While driving in bright and early this morning I prayed for God's grace to receive a negative report and be unmoved. Numbers, words, and reports are all like debris in the wind to me. They swirl and threaten and confuse. Instead I asked myself, what has the Lord said?
This day I call the heavens and the earth as witnesses against you that I have set before you life and death, blessings and curses. Now choose life,so that you and your children may liveand that you may love the Lord your God, listen to his voice, and hold fast to him. For the Lord is your life, and he will give you many years in the land he swore to give to your fathers, Abraham, Isaac and Jacob. Deut. 30:19-20 (NIV)
The past few weeks have been really challenging for me. I went through a few death days. Every single place I turned it was like another puzzle piece that fit within a puzzle called death. Each piece was clarifying a picture of doom. With each additional piece I cried, considered, processed - even wondered if God was resisting me - if He was saying this is the end.
Sometimes my strengths become a weakness. I was processing with my gift of strategy, not my gift of faith. As I read the land, the signpost and the options, I began to project the future. My thinking became cloudy with despair, disappointment and fear. I was being invited to believe the lie that God was abandoning me on the field, in my football uniform (squared up) completely crushed and wounded. I imagined Him looking at me with pity and turning away. I was left defeated. Dead.
As I type these words I am amazed at how easily I can be sucked into the lies of the devil. All of that reasoning produced death in my thinking and aligned me to the wrong head. I was leaning on the wrong gift and slowly, surely surrendering my authority and my future.
Thank God that in His great love for me and in His wisdom, He has heard my cries. He came to me in my pit of fear and accusation and sat with me. He began providing an onslaught of life-changing, thought-revoking, mind- transforming images, prayers, and conversations. He allowed me to process those experiences with Him and gave me an opportunity to make a different choice. I began to ask myself well "What has God said?"

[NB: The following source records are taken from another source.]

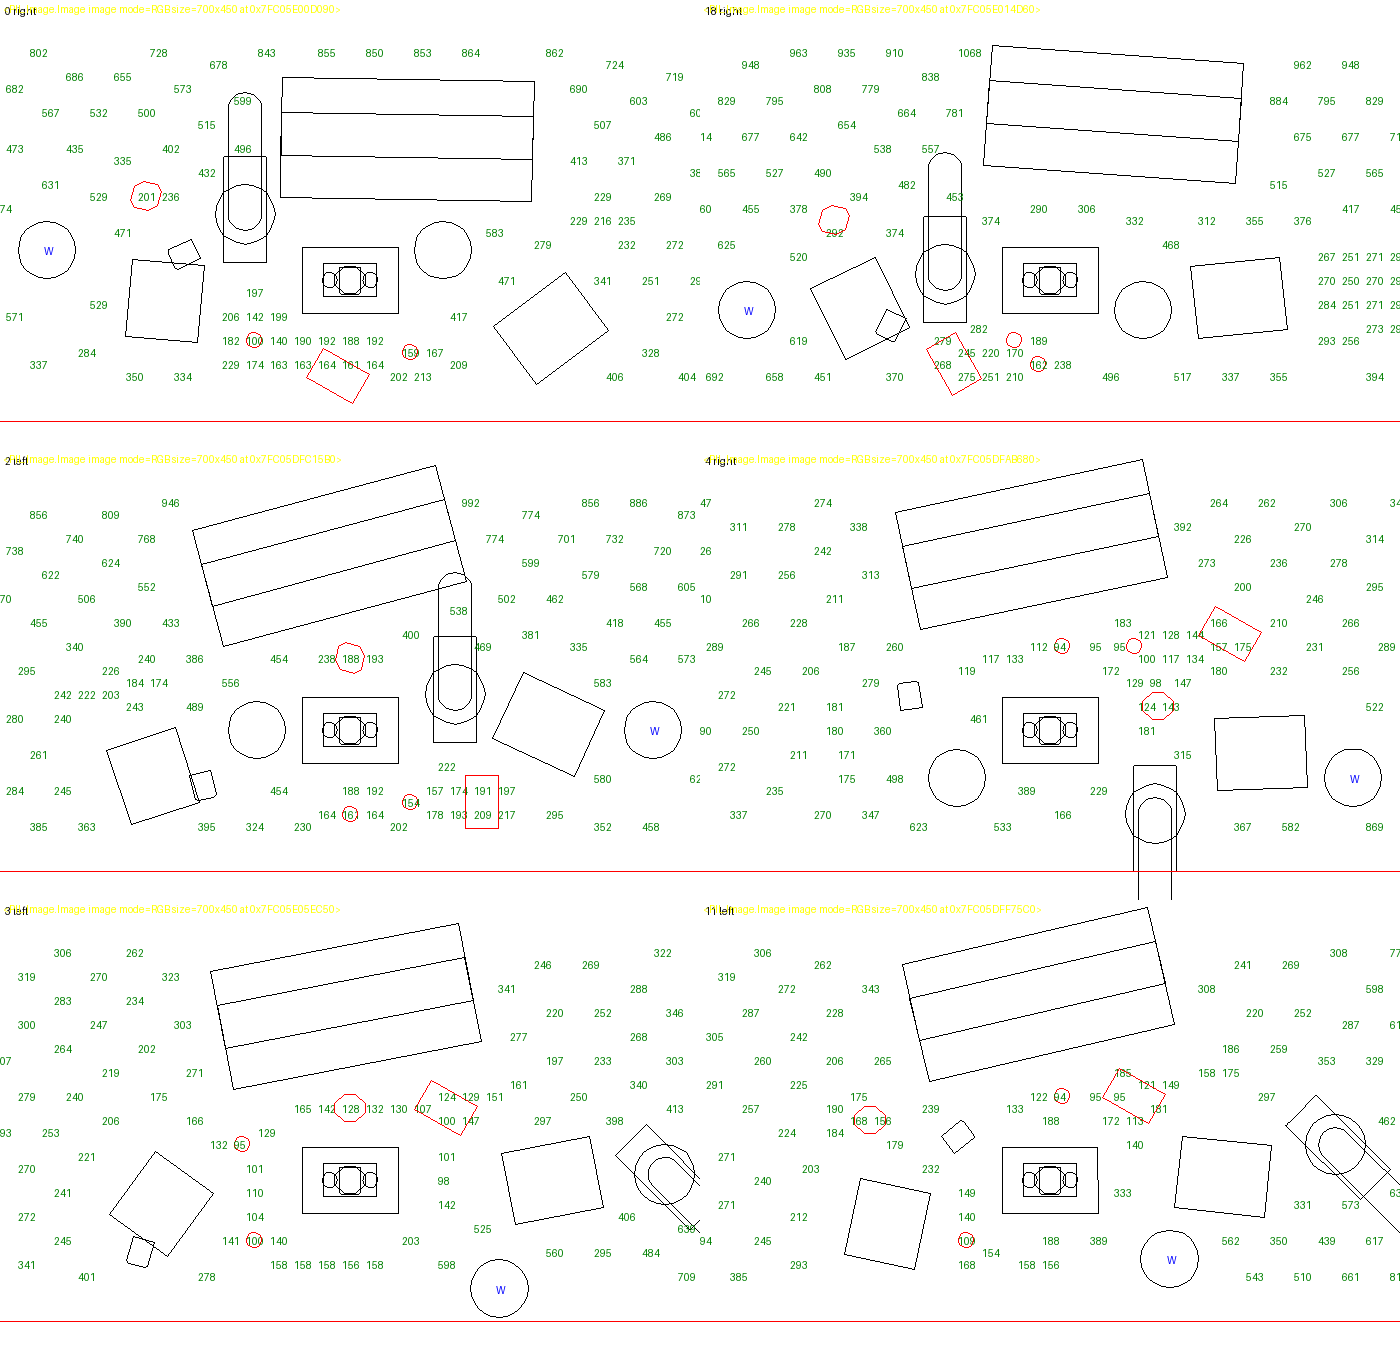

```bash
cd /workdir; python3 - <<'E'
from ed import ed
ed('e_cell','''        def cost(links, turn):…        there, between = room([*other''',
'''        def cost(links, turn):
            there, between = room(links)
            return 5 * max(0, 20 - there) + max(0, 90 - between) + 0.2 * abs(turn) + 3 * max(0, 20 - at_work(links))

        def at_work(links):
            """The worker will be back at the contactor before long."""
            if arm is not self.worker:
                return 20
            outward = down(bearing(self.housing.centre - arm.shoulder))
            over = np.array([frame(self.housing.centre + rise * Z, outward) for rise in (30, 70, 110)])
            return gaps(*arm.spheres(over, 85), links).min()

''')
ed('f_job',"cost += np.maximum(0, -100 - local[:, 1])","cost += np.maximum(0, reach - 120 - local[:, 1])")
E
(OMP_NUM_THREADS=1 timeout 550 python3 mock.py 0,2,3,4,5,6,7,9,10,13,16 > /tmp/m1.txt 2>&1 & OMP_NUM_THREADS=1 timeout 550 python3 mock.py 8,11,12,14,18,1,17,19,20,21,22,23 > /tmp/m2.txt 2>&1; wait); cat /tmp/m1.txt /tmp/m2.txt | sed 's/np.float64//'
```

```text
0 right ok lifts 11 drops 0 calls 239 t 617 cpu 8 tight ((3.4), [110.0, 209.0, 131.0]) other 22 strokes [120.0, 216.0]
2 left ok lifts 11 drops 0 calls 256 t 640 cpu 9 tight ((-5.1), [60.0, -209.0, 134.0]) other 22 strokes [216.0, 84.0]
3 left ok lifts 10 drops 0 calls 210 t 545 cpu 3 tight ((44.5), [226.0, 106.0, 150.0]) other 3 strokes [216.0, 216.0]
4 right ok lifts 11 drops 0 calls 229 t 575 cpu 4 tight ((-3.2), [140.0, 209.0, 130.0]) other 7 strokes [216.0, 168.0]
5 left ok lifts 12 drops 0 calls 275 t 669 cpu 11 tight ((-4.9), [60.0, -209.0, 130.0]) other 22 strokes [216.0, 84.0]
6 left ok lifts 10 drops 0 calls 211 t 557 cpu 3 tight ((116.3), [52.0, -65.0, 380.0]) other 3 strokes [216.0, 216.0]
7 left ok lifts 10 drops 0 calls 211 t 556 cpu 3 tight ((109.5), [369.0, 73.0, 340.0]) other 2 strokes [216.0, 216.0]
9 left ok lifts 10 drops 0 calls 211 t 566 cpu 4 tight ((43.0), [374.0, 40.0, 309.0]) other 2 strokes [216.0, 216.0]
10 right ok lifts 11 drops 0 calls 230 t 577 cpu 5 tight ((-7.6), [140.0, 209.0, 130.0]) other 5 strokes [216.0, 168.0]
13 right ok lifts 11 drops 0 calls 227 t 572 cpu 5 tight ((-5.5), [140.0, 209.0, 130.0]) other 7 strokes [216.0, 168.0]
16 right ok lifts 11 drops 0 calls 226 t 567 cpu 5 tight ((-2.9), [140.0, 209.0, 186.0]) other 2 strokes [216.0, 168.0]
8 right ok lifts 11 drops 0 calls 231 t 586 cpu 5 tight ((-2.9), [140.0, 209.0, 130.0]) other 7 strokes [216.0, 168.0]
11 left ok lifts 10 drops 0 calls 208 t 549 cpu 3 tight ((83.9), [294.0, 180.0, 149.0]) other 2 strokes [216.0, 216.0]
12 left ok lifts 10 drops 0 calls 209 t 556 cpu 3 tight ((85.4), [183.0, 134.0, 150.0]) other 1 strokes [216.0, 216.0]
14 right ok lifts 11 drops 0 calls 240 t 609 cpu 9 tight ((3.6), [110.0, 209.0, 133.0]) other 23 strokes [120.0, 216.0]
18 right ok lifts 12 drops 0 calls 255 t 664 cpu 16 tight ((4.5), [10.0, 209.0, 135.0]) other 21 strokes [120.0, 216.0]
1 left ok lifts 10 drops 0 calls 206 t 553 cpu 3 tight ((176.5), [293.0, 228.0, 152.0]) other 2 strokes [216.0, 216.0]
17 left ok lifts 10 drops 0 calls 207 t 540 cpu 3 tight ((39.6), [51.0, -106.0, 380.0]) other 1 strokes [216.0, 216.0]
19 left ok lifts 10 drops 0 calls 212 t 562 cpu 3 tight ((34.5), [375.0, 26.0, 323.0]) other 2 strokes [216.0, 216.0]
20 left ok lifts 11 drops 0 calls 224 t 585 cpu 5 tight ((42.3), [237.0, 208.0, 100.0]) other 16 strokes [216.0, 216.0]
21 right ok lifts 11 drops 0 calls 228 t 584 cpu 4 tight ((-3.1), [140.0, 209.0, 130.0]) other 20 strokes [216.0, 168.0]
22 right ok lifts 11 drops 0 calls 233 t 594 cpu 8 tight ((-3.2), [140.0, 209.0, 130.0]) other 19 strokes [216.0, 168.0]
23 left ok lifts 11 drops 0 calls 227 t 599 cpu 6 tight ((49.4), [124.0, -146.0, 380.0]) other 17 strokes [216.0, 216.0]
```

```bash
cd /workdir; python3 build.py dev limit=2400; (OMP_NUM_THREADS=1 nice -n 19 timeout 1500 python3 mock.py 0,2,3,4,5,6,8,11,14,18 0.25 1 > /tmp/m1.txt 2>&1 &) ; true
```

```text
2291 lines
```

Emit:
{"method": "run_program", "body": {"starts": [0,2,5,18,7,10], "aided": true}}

He said square up and fight from a position of rest. He said the battle belonged to Him and that if I would wait upon Him He would scatter, rout, and completely disperse my enemies. And finally, He said when I had done all He instructed to simply stand. If he gave me all these strategies then He wants me to live. My obedience will be the proof of my love and my trust in Him and Him alone.
I noticed it says all of heaven and earth are called as a witness against me. In my mind's eye, I see all the spectators of heaven and earth looking down into the pit where God and I are talking. They are holding bated breath to see what I will do. Then some shout choose life and others shout choose death. I am in a gladiator ring where the outcome is sure. Someone is going to die. It is me? Or is it cancer? My decision at this moment is so important. So...
I choose life and I choose it carefully, with a sober mind and thought. This is not positive or wishful thinking. This is not believing that somehow I'm in charge of this situation. This is a faith-filled, anointed, authoritative decision to trust God more than I trust myself.
I choose life and when I choose it I also choose the blessing. I choose to obey so that my children and I will live. I choose according to His goodwill so that I can love the Lord with my whole heart, hear his voice, and cling to Him. I choose life because He is my life and he wants to give me many years in this land.
So with a little (a lot) of help from my friends, over the past few weeks, I've broken the curse and power of death over my life, broken a generational curse of early death in my family, and broken soul ties and alliances with the enemy again. I've confessed my weakness, my doubt, my fear of abandonment, and received a fresh baptism of faith. I obeyed over a situation that was terrifying and difficult. I've had a greater vision and understanding of the term "square up" and I have decided...
I will live and not die and declare the works of the Lord. Psalm 118:17
So many of you have gone out of your way to let me know you are lifting me in prayer. Can I invite you to declare life over me with new confidence? I know the good report has yet to come, but it will come. And please don't stare into your own pit of despair and let the spectators sway you. Christ is with you. Choose life. Choose blessing.